Dr. Mike Kiernan works in the Emergency Department at Porter Medical Center. It’s the same place where the doc faced his own emergency two years ago when he suffered a torn aorta while on the job. Photo by UVM Health

To all of a sudden be the person who needs help, it’s an abrupt change.
— Dr. Mike Kiernan

MIDDLEBURY — Dr. Mike Kiernan has treated thousands of patients during his almost quarter century with Porter Hospital’s Emergency Department. He’s done it with skill and compassion, crossing paths with folks having some of their worst — and sadly, sometimes last — days.

And last year, for the first time in his then-65 years, Kiernan had one of his own worst days, one that would see him suddenly flip from physician to patient, ironically, and thankfully, while he was on the job.
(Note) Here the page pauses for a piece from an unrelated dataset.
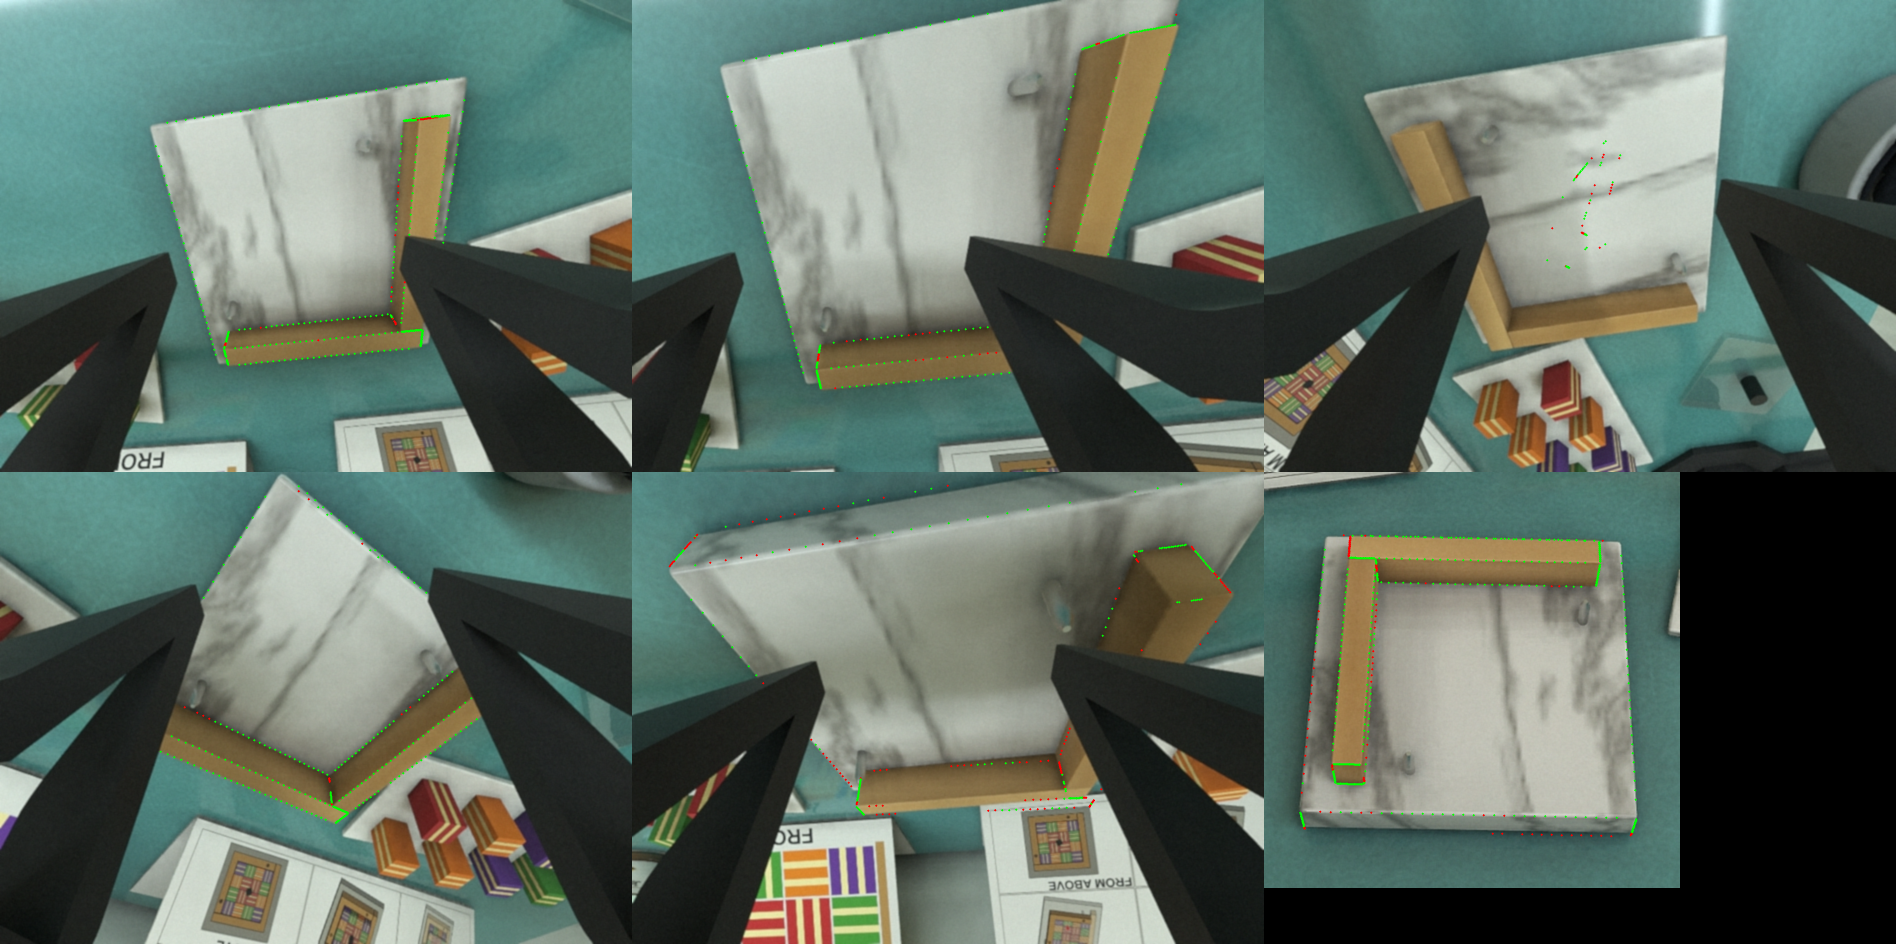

The life-threatening incident occurred at around 9:30 a.m. on Wednesday, April 3, 2024 — sandwiched between a late-winter snowstorm and a total solar eclipse.

It began much like any other morning for a seasoned ED doc like Kiernan: caring for someone other than himself and doing it well.

“We were having a good day. We had a number of (patients), but it was going really well,” he said.

As he was noting improvement in a patient about which he had previously been particularly concerned, Kiernan felt a sensation in his own chest that he can now sardonically recall as being “surprisingly specific.”

“I felt a ‘tearing’ sensation, but it wasn’t severe. It literally felt — and I don’t know why this flashed in my mind — like a young child’s fingers were digging through layers of sand at the beach, trying to get a shell; these cold little fingers were (digging) in a persistent way,” he said.

Kiernan has an admirable facility with the English language that allows him to paint in paragraphs. It also allows him to specifically describe to fellow caregivers exactly where and why he’s hurting.

“It was around 10 centimeters below my super-sternal notch, where the collarbones meet, and another 15 centimeters in the chest,” he said, flipping the switch from Thoreau to DeBakey.

But other than perspiring a little, Kiernan felt fine, like it might be a passing episode.

“I didn’t have shortness of breath, didn’t feel like I was going to pass out; it wasn’t terribly uncomfortable, but it was certainly something,” he recalled thinking.

Kiernan turned to unit Clerk Gail Mannigan and asked her to summon Porter Emergency Department Director Dr. Amanda Young. He then asked one of the unit nurses to meet him in one of the ED rooms.

“I went and laid down, and everyone looked a little concerned about me. They could tell I didn’t look quite well,” Kiernan confessed.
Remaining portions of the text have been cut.